Keep everything inside the Component’s lifecycle: Components are responsible for consuming and updating the state within their lifecycle.
Avoid rerendering: Components are rendering while their properties change, to prevent performance bottlenecks components should only change upon changing the slice of the state they are consuming.
Avoid boilerplate: Code reusability is also essential, we shall be able to create new components and wire everything up with ease.

Selectors.

Selectors are pure functions that can compute derived data. This concept is heavily inspired by Reselect, a library commonly used along with Redux. Selectors can get chained and manipulate or retrieve parts of the state.

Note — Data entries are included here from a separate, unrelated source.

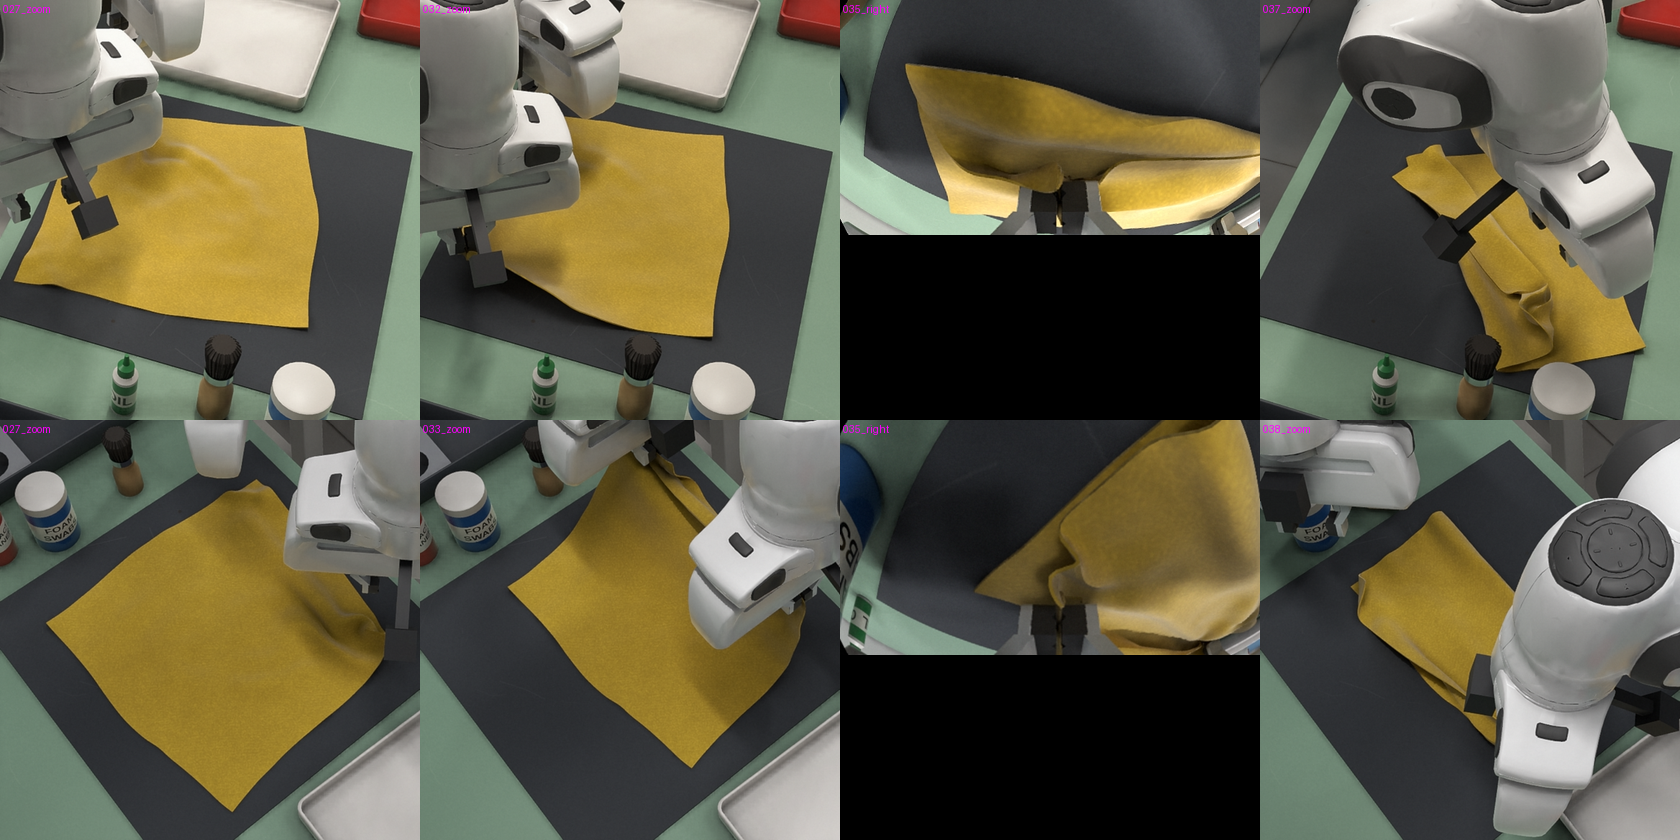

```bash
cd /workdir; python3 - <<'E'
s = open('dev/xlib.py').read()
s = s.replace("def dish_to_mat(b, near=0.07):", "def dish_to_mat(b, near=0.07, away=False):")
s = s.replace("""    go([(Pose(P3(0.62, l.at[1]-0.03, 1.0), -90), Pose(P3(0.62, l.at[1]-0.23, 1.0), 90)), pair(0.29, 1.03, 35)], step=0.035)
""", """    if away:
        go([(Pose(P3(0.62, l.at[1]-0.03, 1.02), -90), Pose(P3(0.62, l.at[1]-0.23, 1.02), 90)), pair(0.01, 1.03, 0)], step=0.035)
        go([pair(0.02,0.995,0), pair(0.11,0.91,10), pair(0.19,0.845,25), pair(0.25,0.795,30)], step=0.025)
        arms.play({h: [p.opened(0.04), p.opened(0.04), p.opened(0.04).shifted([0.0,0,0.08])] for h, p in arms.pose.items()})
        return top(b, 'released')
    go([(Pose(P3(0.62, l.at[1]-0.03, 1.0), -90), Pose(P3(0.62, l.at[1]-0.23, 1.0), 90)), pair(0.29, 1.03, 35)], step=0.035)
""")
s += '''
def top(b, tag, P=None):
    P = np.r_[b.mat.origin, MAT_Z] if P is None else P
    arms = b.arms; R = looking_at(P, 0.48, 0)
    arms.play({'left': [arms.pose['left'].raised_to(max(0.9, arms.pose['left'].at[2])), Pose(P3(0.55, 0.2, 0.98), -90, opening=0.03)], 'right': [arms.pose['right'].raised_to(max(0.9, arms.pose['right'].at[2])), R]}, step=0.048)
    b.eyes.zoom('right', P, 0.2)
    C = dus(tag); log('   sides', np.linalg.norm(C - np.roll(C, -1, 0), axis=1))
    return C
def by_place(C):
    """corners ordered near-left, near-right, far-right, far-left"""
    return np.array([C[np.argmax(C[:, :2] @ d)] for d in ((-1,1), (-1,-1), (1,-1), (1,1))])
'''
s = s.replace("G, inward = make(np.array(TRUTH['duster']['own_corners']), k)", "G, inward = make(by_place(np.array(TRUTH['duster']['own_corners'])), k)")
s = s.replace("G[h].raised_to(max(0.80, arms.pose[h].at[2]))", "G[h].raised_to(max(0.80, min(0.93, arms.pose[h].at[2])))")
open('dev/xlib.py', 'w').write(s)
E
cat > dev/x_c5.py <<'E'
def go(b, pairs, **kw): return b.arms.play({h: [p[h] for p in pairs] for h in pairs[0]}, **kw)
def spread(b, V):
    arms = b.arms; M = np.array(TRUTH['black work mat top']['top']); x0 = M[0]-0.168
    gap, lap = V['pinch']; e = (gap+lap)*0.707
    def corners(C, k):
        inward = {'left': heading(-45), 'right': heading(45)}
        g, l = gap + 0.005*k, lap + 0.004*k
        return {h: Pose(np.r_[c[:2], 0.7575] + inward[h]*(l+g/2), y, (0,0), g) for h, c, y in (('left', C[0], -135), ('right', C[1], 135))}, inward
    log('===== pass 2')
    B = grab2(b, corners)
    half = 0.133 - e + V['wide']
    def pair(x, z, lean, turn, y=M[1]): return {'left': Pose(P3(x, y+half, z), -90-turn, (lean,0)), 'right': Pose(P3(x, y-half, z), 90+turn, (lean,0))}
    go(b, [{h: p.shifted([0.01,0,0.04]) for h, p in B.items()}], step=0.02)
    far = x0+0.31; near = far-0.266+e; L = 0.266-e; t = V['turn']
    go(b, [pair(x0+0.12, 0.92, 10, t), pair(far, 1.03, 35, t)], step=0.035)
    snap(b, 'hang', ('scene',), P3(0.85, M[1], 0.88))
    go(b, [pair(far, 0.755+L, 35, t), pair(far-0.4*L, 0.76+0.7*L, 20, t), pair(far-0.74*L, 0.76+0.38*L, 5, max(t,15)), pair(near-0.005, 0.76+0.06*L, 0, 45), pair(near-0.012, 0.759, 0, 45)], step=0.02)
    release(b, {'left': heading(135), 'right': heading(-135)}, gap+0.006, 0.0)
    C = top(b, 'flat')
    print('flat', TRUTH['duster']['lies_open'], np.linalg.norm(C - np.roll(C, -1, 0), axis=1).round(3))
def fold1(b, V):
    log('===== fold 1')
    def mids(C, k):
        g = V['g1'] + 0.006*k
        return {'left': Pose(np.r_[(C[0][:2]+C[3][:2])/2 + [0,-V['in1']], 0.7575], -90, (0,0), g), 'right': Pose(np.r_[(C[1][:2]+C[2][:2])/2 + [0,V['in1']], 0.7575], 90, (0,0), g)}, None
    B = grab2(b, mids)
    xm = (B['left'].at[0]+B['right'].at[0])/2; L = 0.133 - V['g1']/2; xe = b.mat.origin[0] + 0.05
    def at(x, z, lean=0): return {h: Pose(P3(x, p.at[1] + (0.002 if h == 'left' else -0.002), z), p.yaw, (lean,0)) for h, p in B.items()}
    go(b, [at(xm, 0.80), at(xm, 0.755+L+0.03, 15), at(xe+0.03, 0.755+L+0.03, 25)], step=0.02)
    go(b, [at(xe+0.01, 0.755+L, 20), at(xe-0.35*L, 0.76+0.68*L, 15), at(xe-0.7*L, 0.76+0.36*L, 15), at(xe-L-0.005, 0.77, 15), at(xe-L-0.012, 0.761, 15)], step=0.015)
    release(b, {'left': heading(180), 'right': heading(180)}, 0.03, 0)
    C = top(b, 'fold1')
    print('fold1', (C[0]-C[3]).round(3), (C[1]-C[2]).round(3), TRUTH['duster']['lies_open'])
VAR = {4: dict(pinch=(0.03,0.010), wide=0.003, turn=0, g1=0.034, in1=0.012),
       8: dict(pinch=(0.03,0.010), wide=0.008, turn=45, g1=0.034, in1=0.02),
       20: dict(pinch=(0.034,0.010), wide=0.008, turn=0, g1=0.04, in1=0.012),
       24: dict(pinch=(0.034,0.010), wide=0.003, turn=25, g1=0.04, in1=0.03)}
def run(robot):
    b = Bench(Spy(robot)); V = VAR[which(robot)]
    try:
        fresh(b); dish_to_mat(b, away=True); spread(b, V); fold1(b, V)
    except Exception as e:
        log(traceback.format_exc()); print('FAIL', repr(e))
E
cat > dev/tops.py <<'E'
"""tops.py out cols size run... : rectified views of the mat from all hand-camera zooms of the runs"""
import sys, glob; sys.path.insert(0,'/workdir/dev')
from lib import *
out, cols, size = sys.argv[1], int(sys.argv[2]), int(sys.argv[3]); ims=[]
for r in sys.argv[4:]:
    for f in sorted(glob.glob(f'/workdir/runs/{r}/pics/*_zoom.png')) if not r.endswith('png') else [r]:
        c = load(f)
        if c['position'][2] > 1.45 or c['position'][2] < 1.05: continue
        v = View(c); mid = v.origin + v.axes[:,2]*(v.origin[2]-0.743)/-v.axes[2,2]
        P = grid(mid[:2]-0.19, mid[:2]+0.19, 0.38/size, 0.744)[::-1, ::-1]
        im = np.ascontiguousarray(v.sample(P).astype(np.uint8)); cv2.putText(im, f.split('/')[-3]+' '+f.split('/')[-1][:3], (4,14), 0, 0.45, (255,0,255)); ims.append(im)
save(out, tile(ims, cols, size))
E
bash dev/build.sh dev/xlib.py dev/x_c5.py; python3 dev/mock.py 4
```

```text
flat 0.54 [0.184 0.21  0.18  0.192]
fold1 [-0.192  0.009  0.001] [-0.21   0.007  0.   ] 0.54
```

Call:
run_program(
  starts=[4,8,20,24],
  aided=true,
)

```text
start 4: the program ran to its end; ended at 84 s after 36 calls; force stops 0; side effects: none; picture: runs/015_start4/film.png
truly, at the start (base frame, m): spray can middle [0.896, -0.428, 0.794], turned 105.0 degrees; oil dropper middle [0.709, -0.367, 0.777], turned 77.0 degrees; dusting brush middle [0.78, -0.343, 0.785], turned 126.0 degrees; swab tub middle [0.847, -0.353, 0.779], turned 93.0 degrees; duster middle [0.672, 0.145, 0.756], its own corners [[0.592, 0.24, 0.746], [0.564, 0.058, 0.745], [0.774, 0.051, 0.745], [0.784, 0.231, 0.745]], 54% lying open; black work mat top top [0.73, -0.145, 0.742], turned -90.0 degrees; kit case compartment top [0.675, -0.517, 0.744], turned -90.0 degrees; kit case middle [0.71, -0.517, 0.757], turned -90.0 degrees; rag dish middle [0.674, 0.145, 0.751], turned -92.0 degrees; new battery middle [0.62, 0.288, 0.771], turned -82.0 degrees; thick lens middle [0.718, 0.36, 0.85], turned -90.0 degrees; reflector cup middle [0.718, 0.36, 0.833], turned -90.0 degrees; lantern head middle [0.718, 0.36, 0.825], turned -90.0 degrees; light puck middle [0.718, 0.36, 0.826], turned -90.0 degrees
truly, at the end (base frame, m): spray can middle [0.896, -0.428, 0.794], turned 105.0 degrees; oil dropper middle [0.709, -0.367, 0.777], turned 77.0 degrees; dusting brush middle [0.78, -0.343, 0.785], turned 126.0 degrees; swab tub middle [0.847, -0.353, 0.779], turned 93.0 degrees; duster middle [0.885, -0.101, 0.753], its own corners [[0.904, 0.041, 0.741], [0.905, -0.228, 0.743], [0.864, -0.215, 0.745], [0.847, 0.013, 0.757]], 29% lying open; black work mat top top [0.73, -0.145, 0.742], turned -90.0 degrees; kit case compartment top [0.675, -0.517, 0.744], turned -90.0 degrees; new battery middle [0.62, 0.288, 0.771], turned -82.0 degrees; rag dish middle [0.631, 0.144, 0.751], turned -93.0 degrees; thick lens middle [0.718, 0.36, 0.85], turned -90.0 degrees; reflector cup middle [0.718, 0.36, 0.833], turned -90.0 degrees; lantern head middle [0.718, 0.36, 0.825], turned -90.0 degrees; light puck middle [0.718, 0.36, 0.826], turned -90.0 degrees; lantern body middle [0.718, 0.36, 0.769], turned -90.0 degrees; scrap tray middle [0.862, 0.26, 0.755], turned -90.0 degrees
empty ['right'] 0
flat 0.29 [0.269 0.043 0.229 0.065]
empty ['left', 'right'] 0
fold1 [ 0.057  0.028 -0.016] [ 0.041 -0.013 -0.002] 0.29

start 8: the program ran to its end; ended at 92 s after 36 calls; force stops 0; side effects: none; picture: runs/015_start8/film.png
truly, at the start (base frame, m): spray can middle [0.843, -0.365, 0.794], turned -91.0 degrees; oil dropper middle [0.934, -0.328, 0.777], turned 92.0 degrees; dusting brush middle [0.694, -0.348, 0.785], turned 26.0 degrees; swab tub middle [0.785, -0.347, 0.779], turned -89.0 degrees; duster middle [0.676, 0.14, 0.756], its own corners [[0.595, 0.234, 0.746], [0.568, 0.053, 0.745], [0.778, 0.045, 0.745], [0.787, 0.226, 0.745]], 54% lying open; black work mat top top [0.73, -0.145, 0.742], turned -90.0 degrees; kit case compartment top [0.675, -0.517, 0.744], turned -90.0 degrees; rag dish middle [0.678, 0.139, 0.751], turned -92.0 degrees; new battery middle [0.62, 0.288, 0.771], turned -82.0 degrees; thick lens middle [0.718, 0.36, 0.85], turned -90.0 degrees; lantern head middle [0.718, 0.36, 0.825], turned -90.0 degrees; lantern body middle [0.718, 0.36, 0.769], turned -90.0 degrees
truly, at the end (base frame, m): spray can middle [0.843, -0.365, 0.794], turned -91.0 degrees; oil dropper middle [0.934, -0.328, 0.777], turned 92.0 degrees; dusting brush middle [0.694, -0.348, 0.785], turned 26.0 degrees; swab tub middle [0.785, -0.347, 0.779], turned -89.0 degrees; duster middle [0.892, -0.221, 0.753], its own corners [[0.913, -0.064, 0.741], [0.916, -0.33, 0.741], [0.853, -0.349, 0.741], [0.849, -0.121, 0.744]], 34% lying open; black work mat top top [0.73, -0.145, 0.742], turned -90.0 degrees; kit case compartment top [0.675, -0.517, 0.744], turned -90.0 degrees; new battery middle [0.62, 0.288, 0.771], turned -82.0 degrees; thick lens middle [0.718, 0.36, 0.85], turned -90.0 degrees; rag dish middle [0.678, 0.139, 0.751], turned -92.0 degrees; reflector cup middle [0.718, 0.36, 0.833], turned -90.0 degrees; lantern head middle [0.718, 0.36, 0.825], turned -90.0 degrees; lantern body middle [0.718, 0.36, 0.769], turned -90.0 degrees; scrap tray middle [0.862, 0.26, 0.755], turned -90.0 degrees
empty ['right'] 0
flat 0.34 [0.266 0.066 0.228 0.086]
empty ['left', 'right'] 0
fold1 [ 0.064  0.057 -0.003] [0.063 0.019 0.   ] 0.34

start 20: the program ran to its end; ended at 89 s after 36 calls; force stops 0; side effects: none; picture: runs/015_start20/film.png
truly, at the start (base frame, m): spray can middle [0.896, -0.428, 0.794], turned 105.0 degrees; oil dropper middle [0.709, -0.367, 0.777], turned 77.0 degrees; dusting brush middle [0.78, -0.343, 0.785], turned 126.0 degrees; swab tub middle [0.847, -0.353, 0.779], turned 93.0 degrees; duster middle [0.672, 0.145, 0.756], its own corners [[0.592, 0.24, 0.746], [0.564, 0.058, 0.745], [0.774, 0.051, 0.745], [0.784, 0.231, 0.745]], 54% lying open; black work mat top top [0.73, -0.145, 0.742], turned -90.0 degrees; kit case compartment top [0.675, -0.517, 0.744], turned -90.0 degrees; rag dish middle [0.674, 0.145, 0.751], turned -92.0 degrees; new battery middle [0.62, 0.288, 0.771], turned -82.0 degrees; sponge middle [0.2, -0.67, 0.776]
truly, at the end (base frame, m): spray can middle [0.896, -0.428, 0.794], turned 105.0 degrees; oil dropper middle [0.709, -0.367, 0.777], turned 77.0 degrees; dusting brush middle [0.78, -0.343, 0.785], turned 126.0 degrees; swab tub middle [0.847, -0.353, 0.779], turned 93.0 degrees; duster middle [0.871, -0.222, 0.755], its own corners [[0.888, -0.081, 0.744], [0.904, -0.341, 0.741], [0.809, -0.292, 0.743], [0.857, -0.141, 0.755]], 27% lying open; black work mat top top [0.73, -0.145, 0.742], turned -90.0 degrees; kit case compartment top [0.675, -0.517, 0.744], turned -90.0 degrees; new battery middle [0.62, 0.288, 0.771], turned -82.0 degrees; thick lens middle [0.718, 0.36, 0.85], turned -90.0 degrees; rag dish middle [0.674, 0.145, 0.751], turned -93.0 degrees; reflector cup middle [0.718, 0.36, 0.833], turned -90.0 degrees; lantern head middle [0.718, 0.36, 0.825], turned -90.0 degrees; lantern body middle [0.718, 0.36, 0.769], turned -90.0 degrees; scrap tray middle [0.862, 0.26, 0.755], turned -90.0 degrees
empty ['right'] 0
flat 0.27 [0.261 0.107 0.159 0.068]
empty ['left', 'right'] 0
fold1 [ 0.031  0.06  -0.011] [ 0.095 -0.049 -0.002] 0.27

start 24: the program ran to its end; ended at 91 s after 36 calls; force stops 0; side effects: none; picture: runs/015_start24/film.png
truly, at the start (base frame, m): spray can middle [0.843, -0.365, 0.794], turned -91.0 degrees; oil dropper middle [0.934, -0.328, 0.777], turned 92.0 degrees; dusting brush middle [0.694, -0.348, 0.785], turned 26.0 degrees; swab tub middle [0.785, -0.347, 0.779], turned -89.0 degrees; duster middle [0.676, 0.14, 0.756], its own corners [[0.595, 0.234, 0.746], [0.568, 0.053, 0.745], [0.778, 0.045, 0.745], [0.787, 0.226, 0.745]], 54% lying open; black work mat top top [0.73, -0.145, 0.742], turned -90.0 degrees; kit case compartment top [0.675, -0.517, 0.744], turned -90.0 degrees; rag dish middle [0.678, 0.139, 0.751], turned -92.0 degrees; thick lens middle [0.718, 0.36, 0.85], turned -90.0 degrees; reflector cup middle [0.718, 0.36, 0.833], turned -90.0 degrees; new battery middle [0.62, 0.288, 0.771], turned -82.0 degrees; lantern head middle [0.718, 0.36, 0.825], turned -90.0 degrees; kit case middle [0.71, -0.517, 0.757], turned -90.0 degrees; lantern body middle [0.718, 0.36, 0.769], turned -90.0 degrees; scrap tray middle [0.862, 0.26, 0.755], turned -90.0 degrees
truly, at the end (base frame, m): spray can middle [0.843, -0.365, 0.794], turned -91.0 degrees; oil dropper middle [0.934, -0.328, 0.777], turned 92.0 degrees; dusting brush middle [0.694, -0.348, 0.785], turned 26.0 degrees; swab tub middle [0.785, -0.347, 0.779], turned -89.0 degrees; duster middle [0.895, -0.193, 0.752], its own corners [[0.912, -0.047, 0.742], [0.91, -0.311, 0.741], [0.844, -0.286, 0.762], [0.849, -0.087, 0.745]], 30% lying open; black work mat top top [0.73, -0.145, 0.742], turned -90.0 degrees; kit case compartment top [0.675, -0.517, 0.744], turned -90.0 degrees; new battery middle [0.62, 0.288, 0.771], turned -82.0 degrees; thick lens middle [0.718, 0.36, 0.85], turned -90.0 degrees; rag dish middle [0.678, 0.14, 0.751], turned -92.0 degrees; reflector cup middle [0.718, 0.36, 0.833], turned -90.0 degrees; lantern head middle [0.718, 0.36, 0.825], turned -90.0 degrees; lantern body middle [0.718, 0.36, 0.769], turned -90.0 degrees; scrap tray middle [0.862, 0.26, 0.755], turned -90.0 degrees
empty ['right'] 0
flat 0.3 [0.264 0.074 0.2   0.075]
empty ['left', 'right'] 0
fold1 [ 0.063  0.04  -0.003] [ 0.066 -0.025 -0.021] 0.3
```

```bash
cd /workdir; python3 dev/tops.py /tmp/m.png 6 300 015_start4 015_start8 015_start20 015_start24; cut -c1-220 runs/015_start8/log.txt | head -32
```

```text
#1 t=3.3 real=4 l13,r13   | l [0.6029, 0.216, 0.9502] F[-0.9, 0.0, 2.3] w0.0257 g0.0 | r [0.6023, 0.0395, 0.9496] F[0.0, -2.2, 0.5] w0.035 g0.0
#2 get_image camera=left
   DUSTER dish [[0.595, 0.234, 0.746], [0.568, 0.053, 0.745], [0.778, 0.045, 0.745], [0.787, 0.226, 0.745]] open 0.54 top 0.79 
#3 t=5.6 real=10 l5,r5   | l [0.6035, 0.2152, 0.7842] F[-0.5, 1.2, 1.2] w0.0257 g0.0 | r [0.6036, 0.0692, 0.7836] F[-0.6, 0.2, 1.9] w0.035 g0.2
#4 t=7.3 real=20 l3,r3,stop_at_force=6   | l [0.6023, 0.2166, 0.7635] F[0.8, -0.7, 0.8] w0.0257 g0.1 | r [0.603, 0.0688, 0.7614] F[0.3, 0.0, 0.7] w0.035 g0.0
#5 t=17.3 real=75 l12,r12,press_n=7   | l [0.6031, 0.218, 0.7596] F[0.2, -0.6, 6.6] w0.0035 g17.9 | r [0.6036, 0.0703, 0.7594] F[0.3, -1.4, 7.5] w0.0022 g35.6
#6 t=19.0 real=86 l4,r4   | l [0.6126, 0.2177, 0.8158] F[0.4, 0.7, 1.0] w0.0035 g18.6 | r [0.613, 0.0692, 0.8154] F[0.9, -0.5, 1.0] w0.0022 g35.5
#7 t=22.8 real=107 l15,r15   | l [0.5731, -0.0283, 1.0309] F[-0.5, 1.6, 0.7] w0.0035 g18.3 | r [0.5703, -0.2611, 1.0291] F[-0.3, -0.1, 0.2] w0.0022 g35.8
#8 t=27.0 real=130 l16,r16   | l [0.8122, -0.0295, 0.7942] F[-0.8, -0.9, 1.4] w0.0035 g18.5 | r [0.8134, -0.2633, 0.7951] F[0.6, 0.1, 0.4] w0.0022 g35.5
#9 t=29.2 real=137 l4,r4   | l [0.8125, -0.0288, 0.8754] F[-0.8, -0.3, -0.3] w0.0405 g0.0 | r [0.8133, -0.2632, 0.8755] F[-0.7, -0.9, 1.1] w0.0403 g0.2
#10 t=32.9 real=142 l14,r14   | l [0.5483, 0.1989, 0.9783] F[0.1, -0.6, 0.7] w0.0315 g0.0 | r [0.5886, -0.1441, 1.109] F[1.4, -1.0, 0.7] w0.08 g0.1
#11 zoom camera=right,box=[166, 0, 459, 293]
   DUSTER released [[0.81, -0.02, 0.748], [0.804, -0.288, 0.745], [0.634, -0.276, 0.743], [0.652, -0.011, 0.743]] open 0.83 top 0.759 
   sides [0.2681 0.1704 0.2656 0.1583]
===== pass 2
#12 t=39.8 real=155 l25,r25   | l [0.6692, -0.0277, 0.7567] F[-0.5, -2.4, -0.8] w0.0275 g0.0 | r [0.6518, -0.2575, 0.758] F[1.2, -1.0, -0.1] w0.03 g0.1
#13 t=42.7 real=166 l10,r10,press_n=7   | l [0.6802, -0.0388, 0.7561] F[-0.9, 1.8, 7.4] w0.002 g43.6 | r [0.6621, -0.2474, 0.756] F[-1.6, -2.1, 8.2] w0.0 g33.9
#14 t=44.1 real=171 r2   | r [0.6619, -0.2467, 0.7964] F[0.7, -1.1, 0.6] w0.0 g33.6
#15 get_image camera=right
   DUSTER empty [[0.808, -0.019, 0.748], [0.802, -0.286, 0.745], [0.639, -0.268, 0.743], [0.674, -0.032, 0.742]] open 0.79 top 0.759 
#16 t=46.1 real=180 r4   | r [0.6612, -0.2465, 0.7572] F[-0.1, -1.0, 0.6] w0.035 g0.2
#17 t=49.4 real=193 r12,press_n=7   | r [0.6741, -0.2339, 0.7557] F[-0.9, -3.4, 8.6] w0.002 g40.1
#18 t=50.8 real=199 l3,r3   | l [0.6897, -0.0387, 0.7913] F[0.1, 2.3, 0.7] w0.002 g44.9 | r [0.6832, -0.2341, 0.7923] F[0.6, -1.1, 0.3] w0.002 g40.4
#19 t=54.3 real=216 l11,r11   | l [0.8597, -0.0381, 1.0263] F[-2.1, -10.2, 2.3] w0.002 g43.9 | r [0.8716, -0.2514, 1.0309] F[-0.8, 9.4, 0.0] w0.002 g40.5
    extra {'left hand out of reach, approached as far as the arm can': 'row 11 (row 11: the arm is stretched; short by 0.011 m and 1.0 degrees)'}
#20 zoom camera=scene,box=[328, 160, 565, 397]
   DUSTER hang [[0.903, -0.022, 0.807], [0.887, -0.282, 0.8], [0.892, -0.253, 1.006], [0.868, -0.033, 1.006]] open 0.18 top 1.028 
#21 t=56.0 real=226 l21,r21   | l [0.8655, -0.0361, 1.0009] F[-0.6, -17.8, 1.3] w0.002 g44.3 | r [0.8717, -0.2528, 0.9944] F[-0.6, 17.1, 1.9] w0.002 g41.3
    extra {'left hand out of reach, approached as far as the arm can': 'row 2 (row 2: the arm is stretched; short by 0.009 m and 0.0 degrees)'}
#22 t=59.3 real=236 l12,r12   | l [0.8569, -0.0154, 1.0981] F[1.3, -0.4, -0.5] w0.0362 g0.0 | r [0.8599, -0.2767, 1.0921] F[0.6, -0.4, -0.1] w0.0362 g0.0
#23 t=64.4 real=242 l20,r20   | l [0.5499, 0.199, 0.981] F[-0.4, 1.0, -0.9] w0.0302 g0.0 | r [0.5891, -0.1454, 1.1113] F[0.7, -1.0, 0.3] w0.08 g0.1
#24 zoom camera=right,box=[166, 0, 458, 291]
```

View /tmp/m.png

In a really simple example where our state stores a list of todo tasks we can use selectors to apply changes on the state.

selectors-demo.js

const state = ['todo1', 'todo2'];

const getTodos = todos => todos;
const getFirstTodo = todos => todos[0];
const addTodo = todo => todos => [...todos, todo];

getFirstTodo(getTodos(state)); // => 'todo1'
addTodo('todo3')(getTodos(state)); // => ["todo1", "todo2", "todo3"]

Since passing the entire state across each step of the chain can get unreadable we can rewrite the example above using a wrapper function to compose our selectors.

compose.js

const noop = _ => _;

const composeSelectors = (...fns) => (state = {}) =>
  fns.reduce((prev, curr = noop) => {
    return curr(prev);
  }, state);

composeSelectors(getTodos, getFirstTodo)(state); // => 'todo1'

composeSelectors(getTodos, addTodo('todo3'))(state); // => ["todo1", "todo2", "todo3"]

More information and utility functions that they can be used with selectors can be found in libraries like Ramda, lodash/fp, and Reselect. It is also obvious that we can unit test each selector with ease and confidence and we call also compose new selectors with reusable tiny functional pieces of code without coupling our business logic with the shape of our state.

Selectors and React Hooks.

Selectors are commonly used with React hooks, either as performance enhancers or as part of a framework, for instance, the `react-redux` package has a hook called `useSelector` which can be used in order to retrieve slices of the delivered state of the app.

It’s important to highlight that since Hooks can affect the component’s rendering lifecycle we need to apply some kind of caching, also known as memoization. React has some builtin hooks in place like `useMemo` and `useCallback` which can help us reduce the cost changing the shape of our state. In other words, we are going to create a caching mechanism that will force the component to rerender only when the slice of the state is consuming changes.

Context Selectors.

We briefly discussed how selectors are used with Redux, but what about using selectors along with the Context API? There is an RFC in place which implements the same idea with the Context API and there is also an NPM package called `use-context-selector` which we are going to use. The great deal about these solutions is that they are not using any external libraries, thus both of them are extremely lightweight and eventually they will not dramatically affect our bundle size.

The Provider

To get started we need to install the `use-context-selector` by running:

npm install use-context-selector
# or
yarn add use-context-selector

Now we need to shape our Provider. Since we are building a Todo application we will also create add a few items into the inventory.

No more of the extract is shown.